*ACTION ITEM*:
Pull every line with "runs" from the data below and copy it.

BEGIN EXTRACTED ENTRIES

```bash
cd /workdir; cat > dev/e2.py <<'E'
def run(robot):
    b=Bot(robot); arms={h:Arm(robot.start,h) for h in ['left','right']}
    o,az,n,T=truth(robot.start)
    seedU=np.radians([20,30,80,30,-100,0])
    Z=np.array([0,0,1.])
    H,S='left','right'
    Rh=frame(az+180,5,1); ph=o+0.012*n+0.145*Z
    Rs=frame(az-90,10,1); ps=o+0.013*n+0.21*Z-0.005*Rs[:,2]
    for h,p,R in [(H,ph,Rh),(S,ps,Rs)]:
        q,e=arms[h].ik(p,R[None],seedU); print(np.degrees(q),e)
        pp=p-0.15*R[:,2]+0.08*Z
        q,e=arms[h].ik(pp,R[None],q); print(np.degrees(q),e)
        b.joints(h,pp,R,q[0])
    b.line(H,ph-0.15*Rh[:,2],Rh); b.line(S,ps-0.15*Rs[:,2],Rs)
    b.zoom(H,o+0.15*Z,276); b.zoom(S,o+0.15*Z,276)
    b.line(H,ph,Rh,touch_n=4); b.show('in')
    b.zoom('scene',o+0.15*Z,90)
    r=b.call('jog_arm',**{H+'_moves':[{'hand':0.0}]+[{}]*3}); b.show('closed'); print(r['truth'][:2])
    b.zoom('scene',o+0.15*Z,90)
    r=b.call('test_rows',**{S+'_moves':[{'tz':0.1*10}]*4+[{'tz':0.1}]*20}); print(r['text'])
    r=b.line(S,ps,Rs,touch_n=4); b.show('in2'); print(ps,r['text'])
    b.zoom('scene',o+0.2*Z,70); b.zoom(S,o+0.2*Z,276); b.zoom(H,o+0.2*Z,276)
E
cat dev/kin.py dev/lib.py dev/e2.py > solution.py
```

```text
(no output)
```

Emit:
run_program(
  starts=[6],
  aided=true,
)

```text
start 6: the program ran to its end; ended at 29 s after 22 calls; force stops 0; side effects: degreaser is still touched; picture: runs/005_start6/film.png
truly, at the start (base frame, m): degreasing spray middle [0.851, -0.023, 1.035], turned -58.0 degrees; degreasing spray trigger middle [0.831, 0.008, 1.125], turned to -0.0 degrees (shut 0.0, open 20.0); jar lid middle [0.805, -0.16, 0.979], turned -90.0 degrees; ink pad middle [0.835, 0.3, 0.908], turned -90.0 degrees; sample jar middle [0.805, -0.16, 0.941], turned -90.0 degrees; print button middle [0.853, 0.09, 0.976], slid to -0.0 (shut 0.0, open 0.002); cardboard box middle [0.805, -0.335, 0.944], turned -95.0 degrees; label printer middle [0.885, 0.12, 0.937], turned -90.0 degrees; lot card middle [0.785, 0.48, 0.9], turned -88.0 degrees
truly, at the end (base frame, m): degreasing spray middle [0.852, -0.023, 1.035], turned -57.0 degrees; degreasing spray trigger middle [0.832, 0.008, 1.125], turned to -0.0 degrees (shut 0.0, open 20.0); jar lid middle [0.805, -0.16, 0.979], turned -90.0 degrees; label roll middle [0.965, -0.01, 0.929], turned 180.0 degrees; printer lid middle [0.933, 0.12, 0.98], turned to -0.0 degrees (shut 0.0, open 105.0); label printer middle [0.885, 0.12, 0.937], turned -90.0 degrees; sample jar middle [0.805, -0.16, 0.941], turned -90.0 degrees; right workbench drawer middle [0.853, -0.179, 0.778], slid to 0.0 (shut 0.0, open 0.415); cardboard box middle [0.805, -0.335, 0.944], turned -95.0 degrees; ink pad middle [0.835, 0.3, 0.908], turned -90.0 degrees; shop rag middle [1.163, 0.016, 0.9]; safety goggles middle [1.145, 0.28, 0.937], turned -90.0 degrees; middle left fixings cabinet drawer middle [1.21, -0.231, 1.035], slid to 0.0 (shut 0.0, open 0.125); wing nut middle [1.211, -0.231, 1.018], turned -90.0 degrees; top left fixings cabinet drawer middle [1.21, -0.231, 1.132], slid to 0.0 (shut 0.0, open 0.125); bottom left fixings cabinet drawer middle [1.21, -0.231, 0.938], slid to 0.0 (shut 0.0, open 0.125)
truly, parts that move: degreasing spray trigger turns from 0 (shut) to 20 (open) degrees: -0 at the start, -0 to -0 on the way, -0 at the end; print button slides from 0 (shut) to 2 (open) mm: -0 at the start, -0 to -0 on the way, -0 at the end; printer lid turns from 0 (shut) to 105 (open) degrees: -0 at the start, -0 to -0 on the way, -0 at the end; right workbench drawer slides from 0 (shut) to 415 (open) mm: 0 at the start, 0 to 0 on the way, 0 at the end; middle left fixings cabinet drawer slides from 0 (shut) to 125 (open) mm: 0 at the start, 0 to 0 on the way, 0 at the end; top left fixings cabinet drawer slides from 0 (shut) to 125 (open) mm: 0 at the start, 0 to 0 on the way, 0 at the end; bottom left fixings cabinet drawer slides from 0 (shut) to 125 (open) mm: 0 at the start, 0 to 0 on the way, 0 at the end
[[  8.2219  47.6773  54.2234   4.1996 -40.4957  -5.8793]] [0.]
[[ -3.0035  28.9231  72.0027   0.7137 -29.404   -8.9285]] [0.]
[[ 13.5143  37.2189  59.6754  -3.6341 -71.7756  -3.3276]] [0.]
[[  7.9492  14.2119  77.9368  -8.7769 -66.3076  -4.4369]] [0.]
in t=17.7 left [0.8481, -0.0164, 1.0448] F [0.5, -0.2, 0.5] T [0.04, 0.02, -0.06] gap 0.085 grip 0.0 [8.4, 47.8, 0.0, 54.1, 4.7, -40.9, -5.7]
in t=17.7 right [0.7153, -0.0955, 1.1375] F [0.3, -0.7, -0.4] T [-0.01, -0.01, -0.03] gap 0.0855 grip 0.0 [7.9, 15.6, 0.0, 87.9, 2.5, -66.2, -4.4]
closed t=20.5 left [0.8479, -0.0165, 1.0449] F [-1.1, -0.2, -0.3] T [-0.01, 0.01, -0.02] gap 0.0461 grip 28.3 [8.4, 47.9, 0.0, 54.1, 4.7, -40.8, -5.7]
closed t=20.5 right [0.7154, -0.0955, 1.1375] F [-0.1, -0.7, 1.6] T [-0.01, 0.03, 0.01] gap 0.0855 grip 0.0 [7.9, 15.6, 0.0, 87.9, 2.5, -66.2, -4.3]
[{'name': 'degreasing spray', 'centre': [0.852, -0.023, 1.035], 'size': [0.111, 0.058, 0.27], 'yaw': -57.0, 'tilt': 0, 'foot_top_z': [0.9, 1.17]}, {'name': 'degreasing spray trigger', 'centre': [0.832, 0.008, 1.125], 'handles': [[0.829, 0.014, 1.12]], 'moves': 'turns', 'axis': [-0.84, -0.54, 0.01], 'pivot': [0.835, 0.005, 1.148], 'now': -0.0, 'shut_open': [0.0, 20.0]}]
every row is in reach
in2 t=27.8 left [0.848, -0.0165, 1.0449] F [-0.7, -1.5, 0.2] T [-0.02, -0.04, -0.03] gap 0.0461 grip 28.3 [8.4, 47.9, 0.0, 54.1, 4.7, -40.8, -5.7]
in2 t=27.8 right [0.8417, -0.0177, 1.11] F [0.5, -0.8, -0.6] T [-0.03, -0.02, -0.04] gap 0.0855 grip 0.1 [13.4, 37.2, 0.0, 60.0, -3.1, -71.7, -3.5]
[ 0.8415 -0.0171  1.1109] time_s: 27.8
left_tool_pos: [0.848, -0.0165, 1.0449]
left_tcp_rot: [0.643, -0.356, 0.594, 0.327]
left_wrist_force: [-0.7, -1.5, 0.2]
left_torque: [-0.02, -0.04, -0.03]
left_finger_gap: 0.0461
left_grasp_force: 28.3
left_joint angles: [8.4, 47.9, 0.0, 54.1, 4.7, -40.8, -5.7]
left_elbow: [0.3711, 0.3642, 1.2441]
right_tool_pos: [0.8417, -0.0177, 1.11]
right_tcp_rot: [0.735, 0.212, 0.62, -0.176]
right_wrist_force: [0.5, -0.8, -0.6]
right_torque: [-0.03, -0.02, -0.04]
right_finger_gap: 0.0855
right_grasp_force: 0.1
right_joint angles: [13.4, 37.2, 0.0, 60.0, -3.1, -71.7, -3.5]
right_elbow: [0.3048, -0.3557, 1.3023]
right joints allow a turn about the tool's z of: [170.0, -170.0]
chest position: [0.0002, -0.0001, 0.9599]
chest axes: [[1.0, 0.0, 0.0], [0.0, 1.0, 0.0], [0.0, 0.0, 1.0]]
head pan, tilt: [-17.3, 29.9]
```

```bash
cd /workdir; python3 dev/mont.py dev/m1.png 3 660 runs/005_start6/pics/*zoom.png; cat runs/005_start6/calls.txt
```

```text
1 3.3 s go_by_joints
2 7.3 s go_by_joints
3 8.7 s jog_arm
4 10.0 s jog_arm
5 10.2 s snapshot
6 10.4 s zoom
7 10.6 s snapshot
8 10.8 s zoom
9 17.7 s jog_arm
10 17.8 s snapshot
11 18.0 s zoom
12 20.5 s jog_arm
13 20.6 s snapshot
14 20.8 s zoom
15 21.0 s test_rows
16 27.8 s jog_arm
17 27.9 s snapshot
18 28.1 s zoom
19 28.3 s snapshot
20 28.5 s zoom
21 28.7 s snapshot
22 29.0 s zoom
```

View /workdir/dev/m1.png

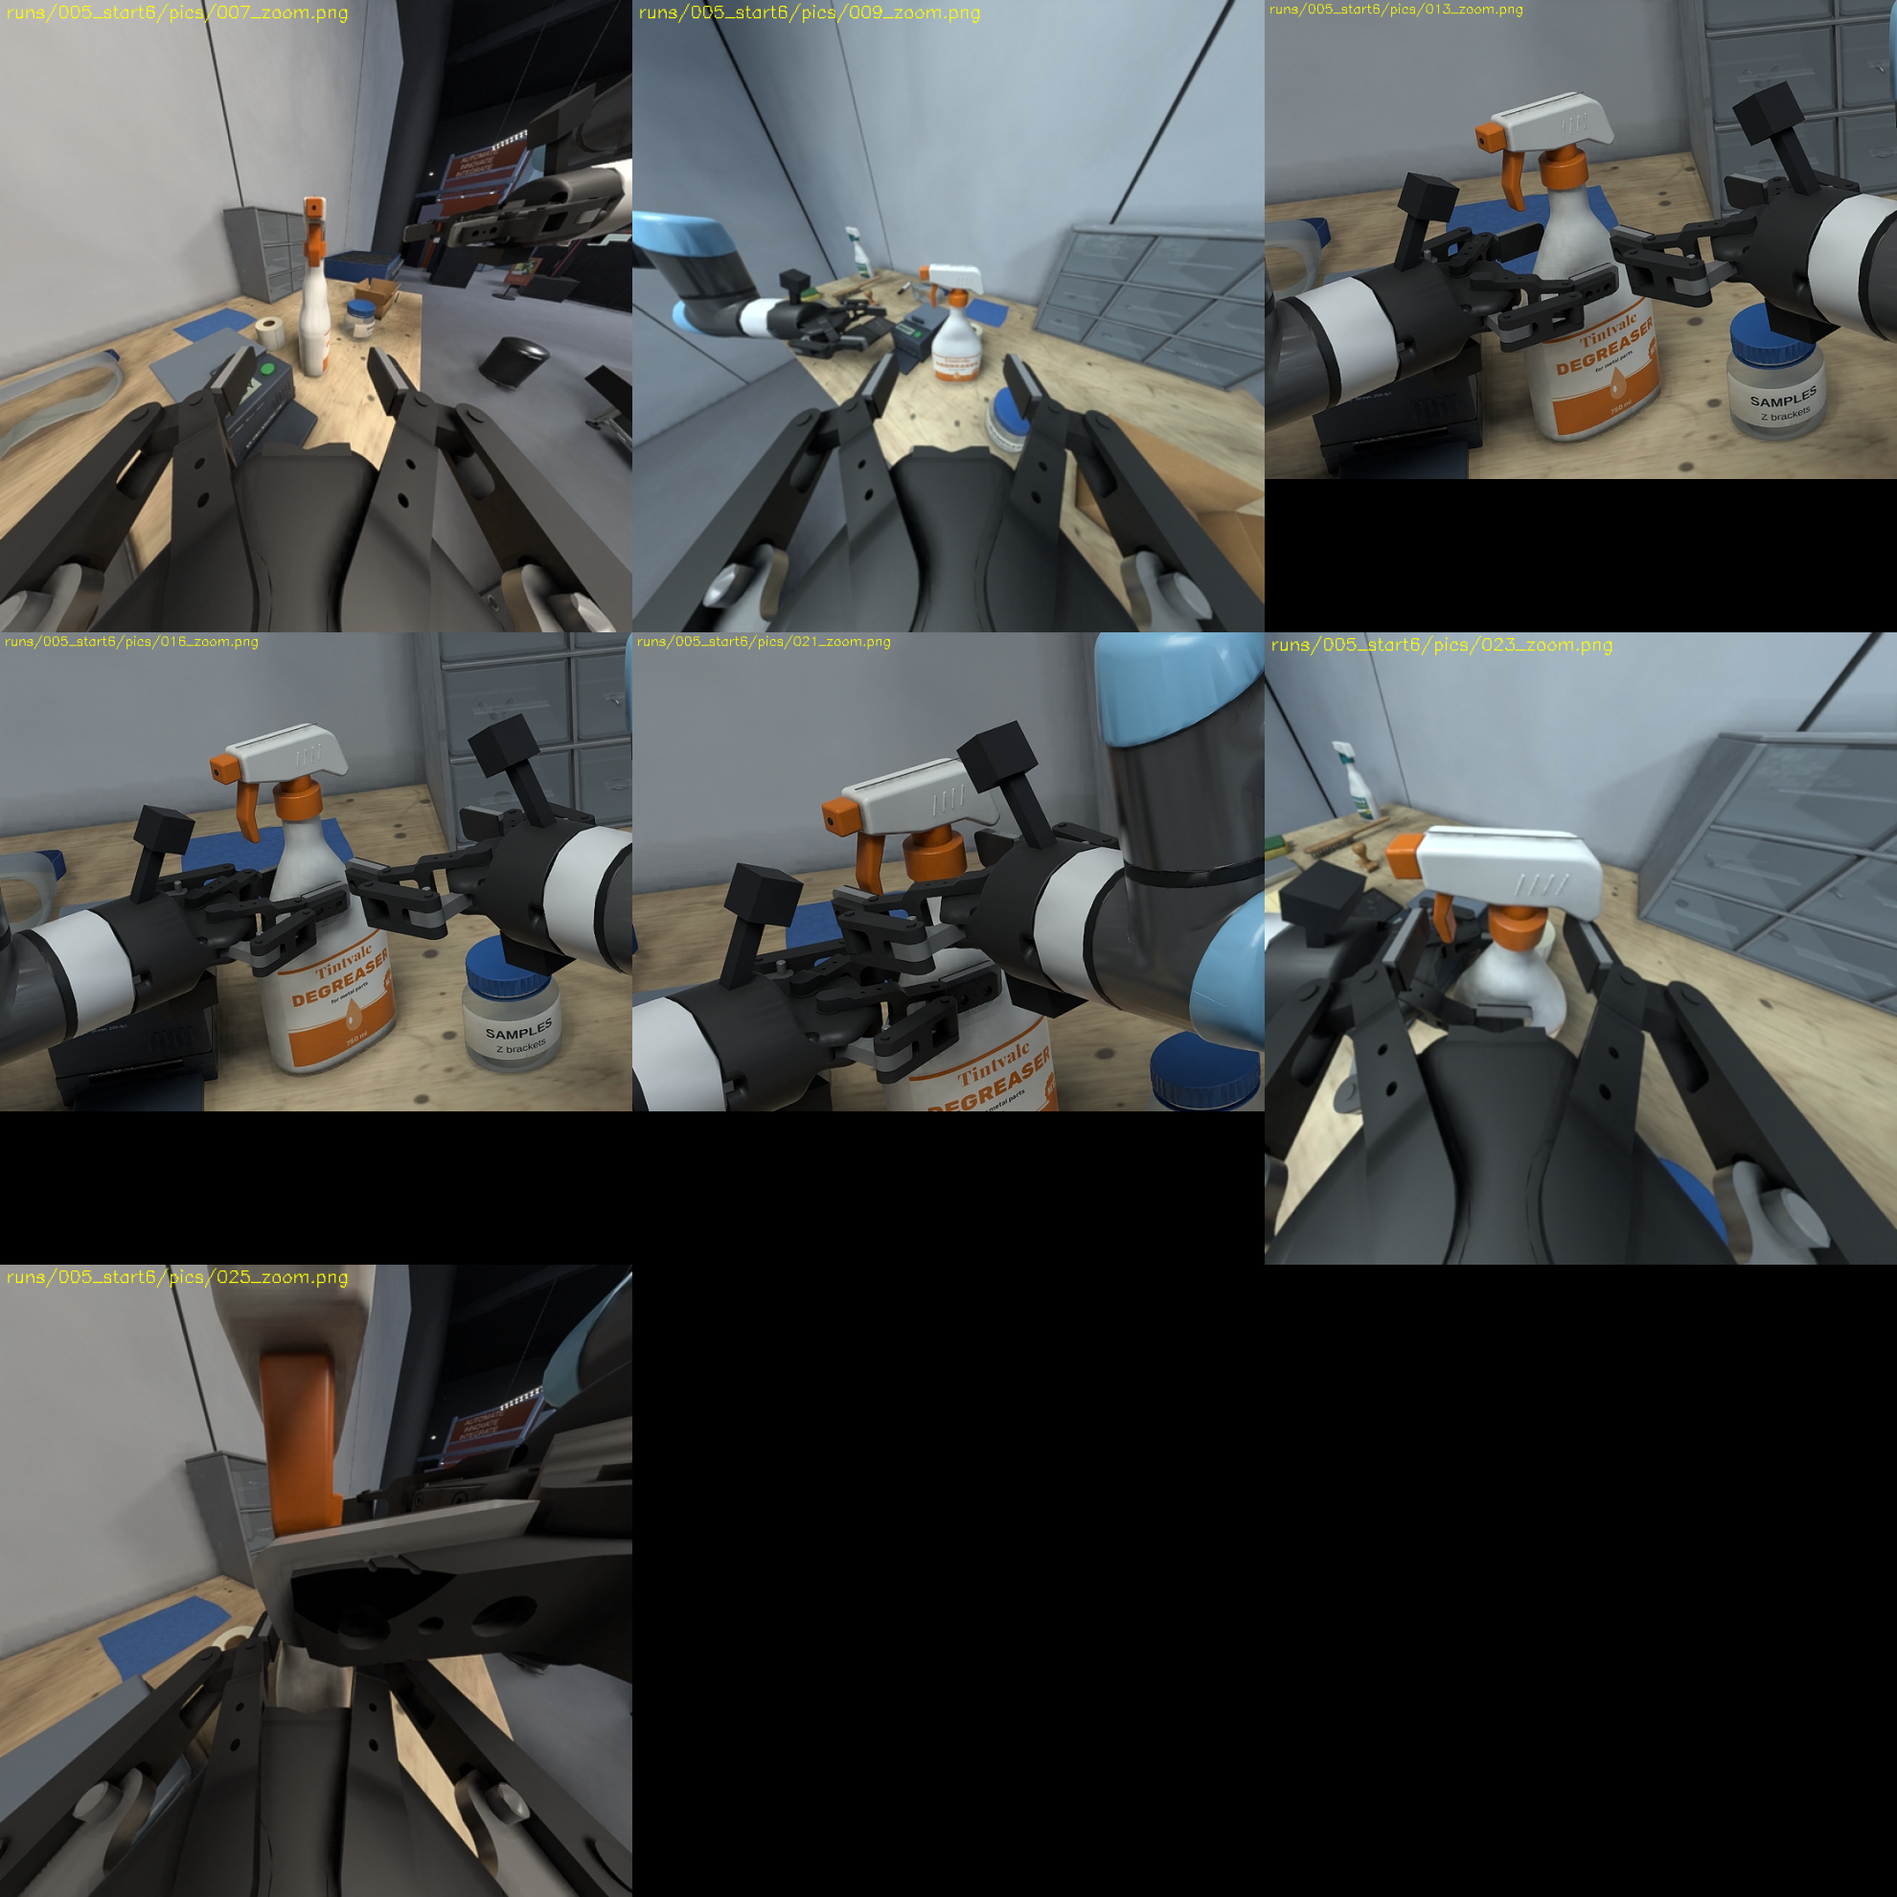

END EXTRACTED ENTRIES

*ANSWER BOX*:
start 6: the program ran to its end; ended at 29 s after 22 calls; force stops 0; side effects: degreaser is still touched; picture: runs/005_start6/film.png
cd /workdir; python3 dev/mont.py dev/m1.png 3 660 runs/005_start6/pics/*zoom.png; cat runs/005_start6/calls.txt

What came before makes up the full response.